Pasien positif terpapar virus corona di Sumatera Utara mengalami lonjakan setiap hari. Sementara kasus anak terpapar Covid-19 mencapai 3,6 persen dari total kasus yang ada.

Saat ini jumlah pasien positif yang diisolasi di rumah sakit sudah mencapai 993 orang atau mengalami kenaikan 23 orang pada Kamis (18/6).

"Yang positif totalnya sebanyak 993 orang, sembuh kini mencapai 233 orang, pasien dalam pengawasan (PDP) 159 orang dan meninggal 67 orang," kata Juru Bicara Gugus Tugas Percepatan Penanganan (GTPP) Covid-19 Sumut, Aris Yudhariansyah.


Aris menjelaskan anak-anak adalah salah satu kelompok yang rentan terkena Covid-19. Tingkat penularan pada anak di Indonesia juga cukup tinggi. 

"Menghindari penularan Covid-19 pada kalangan anak-anak, diperlukan peran aktif para orang tua. Antara lain, orang tua harus mencontohkan kedisiplinan dalam menjalankan protokol kesehatan pada anak. Orang tua harus mencontohkan pola hidup bersih dan sehat agar anak mau melakukan hal yang sama," kata Aris.

Aris melanjutkan anak-anak tetap dapat beraktivitas di luar ruangan, namun harus memperhatikan protokol kesehatan. "Di antaranya mencuci tangan dengan sabun, menggunakan masker di tempat umum dan menjaga kebugaran tubuh," ujarnya.

Insert Artikel - Waspada Virus CoronaInsert Artikel - Waspada Virus Corona. (CNN Indonesia/Fajrian)

Di awal masa pandemi, anak-anak sempat disebut sebagai kelompok usia yang relatif tidak rentan terkena Covid-19. Awal Maret 2020 lalu, Pusat Pengendalian dan Pencegahan Penyakit Amerika menyatakan gejala Covid-19 pada anak-anak tidak fatal.

Namun, belakangan lembaga tersebut merevisi pernyataan itu dengan menyatakan bahwa gejala anak yang terinfeksi Covid-19 mirip dengan kondisi multisystem inflammatory syndrome in children, yaitu kondisi ketika ada bagian tubuh anak yang meradang, seperti jantung, paru-paru, ginjal, otak, kulit, mata hingga organ pencernaan.

"Lembaga tersebut menyatakan tanda-tanda infeksi Covid-19 pada anak tersebut adalah demam, sakit perut hingga diare, muntah, sakit leher, muncul ruam dan mata merah serta merasa sangat lelah," paparnya.

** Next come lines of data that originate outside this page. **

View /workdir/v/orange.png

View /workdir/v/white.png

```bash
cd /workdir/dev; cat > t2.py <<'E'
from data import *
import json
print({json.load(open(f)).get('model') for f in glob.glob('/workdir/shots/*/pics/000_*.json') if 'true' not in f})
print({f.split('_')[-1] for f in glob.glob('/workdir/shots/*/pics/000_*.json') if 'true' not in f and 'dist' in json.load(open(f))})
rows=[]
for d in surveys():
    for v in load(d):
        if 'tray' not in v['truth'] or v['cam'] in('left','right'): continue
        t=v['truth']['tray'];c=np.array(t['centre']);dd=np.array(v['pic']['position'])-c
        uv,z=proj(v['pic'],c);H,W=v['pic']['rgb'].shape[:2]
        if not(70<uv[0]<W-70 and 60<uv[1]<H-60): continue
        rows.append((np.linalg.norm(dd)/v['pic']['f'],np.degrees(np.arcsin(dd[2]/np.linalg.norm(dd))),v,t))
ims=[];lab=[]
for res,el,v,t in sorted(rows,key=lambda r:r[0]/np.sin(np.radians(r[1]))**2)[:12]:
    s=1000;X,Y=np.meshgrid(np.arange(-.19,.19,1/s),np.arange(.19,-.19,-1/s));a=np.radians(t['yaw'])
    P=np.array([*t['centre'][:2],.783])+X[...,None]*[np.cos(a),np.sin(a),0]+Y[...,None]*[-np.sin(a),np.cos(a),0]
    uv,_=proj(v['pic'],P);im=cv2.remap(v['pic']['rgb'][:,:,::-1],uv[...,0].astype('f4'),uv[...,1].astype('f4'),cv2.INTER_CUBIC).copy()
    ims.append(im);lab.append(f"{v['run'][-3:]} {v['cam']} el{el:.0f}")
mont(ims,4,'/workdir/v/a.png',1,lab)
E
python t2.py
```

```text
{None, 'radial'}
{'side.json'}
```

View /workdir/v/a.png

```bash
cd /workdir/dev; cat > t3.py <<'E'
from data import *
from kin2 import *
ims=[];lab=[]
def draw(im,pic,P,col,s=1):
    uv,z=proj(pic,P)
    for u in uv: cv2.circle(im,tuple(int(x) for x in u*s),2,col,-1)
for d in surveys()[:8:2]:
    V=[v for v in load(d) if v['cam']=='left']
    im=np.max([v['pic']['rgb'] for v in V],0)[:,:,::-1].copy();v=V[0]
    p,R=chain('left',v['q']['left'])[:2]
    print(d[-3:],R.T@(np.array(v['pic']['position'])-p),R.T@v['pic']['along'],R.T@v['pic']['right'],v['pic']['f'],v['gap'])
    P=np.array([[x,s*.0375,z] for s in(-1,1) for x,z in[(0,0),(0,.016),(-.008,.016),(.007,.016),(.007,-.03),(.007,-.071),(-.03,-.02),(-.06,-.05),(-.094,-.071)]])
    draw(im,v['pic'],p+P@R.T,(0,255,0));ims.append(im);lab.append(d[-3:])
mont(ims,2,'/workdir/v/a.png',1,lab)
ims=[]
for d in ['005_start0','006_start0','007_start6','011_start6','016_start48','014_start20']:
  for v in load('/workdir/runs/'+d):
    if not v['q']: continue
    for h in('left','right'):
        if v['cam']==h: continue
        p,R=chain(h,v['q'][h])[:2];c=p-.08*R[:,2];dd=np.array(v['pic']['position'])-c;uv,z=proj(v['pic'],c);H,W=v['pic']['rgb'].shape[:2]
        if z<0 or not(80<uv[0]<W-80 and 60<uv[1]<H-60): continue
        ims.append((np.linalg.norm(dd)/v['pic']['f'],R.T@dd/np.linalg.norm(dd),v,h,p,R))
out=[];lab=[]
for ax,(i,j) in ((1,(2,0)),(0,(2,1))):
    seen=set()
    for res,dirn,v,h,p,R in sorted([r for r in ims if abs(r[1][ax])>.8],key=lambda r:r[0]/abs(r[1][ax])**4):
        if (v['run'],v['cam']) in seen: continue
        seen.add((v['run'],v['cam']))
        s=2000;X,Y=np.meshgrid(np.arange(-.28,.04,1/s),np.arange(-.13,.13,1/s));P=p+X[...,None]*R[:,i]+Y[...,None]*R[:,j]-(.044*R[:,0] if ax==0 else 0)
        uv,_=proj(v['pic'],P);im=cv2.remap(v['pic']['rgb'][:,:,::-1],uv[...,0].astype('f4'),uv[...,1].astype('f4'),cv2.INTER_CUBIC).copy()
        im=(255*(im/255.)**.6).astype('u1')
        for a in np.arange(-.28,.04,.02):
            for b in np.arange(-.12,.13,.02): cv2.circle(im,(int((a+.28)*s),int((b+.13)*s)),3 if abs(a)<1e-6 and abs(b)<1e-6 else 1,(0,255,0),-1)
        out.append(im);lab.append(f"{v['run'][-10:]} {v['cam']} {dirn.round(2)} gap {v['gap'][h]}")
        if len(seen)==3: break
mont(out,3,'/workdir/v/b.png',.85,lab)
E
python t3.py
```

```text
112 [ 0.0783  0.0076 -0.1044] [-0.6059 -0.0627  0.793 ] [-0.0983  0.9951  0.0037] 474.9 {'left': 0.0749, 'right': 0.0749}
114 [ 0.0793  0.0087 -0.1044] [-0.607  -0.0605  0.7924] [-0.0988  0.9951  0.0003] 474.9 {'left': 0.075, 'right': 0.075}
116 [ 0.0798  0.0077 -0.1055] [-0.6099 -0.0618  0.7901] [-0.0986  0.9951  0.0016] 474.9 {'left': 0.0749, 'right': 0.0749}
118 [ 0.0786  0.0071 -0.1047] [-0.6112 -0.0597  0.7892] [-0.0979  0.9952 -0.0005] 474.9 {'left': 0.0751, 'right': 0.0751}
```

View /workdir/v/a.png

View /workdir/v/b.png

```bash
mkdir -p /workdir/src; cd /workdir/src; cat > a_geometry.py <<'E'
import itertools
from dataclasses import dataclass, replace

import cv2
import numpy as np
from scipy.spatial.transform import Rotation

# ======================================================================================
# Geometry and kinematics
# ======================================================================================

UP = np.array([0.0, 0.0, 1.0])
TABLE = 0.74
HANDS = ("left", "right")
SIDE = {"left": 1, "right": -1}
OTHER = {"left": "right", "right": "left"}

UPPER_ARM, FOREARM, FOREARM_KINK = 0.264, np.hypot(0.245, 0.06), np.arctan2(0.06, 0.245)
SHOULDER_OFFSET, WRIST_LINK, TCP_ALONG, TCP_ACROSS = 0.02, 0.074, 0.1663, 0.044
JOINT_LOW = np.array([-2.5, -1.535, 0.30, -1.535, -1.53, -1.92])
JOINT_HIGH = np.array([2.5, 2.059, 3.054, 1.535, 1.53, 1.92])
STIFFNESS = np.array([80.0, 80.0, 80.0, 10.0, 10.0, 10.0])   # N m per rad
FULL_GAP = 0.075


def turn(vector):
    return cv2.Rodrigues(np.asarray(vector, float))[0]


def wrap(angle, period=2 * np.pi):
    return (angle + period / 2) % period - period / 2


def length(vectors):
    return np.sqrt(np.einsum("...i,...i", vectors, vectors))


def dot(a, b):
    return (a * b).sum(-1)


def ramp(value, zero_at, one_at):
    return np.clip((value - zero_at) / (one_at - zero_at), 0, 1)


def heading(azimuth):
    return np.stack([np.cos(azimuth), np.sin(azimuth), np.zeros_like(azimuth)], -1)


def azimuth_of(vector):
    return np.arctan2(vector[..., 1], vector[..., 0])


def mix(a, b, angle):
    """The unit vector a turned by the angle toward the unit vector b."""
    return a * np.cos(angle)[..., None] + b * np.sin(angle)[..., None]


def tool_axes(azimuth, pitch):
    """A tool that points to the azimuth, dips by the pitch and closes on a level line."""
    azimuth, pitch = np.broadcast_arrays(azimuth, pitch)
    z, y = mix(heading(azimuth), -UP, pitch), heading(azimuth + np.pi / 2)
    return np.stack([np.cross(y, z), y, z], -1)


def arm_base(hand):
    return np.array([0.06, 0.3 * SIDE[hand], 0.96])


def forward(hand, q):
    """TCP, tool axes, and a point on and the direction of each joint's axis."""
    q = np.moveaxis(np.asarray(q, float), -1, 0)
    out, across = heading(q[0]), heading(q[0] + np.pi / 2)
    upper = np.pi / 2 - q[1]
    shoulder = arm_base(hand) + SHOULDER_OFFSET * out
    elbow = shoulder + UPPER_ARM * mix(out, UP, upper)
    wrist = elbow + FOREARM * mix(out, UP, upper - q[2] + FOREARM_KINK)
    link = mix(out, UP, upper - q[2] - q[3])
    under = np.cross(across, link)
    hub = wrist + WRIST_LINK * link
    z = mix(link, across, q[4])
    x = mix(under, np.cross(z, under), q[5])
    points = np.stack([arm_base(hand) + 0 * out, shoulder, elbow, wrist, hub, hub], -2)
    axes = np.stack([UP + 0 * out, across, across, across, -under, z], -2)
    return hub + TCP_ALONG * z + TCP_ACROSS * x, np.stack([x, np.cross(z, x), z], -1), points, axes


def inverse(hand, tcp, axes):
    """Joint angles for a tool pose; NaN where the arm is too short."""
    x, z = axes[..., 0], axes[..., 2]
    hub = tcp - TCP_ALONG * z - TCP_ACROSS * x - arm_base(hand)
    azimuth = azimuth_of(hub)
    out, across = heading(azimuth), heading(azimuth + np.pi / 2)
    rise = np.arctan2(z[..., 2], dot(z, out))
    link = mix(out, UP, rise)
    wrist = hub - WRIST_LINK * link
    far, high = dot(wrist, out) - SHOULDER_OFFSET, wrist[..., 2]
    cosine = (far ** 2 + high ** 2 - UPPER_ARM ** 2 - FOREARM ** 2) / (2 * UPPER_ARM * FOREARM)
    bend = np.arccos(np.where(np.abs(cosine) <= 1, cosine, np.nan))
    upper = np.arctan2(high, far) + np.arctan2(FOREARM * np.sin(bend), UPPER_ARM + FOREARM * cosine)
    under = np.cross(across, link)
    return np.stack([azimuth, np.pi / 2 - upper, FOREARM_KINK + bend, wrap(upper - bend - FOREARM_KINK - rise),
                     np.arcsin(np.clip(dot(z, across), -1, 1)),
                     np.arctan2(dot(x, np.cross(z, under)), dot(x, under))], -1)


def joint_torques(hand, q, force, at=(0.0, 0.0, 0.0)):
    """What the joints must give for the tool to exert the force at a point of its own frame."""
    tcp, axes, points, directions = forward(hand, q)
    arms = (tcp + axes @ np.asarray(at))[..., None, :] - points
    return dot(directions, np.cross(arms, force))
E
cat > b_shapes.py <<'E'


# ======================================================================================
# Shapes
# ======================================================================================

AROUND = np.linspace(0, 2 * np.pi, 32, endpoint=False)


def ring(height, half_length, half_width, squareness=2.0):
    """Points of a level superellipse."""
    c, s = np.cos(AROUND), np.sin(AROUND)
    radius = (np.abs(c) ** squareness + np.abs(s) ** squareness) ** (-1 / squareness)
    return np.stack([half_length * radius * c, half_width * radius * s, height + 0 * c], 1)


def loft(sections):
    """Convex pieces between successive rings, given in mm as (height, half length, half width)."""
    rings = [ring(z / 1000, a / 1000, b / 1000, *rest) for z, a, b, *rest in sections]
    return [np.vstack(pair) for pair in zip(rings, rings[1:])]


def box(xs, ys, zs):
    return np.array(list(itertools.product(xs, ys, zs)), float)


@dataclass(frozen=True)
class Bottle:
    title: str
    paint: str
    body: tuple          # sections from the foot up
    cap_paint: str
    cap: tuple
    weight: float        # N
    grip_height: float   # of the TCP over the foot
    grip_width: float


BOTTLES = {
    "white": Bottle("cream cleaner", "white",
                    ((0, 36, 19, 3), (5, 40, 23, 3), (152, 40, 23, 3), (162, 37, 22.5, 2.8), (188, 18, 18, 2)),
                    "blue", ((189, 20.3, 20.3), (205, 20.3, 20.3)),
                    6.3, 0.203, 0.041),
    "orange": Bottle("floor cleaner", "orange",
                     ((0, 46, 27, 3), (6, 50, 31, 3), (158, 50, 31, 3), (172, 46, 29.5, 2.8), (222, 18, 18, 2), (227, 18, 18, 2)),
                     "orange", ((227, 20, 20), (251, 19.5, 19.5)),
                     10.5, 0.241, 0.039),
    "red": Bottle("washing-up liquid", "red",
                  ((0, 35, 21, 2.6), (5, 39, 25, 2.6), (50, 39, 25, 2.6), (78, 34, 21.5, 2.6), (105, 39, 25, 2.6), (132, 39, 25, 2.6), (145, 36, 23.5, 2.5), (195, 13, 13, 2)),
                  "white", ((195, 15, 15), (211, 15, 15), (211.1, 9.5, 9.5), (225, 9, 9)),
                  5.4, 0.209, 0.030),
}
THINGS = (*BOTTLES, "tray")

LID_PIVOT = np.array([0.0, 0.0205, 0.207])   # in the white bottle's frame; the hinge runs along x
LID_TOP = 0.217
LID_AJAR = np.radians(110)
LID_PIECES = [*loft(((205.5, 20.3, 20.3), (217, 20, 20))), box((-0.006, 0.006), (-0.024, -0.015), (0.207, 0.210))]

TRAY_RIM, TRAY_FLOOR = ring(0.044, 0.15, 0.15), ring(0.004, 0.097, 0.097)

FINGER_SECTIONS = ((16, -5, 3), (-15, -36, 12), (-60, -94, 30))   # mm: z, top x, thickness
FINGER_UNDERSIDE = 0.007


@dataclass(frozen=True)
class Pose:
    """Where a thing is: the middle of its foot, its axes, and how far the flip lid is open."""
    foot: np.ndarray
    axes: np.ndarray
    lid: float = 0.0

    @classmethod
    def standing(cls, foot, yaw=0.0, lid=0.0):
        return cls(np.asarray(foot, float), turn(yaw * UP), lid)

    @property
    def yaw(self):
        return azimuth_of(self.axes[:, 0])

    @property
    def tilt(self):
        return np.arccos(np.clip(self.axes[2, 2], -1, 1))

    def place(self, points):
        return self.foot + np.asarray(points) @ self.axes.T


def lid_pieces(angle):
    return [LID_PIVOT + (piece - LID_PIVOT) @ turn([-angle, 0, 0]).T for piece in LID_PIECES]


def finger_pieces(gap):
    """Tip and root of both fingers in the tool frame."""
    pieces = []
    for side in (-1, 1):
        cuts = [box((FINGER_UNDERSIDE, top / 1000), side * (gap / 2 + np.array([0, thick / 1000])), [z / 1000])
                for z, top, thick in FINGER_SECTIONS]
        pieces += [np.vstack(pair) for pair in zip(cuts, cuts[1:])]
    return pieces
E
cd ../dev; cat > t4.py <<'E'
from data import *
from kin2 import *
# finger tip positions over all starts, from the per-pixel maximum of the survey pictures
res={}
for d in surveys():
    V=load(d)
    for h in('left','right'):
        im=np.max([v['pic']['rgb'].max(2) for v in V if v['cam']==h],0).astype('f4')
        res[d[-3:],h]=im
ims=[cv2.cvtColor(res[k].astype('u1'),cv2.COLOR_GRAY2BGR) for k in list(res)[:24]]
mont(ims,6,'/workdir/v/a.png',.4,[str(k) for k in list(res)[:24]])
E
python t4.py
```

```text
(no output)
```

Dalam kasus yang parah, anak-anak yang terserang Covid-19 juga dapat memperlihatkan tanda sesak napas, sakit perut parah dan bibir serta wajah kebiruan. Jika muncul tanda-tanda ini, segera bawa anak ke rumah sakit. Sebagian besar anak bisa sembuh dengan pengobatan medis bila gejalanya ditemukan sejak dini.

"Masyarakat harus menjaga kesehatan tubuhnya dengan berolahraga. Menjaga daya tahan tubuh adalah salah satu cara untuk melawan Covid-19. Namun agar tetap menjaga protokol kesehatan saat berolahraga," katanya.

Jika merasa olahraga di luar ruangan tidak aman karena banyak kerumunan orang atau wilayah kita sedang merebak wabah penyakit, sebaiknya tetap berolahraga di rumah saja. "Banyak opsi yang kita pilih untuk berolahraga di dalam rumah, misalnya dengan gerakan tanpa alat seperti senam, yoga dan lain-lain," lanjut Aris.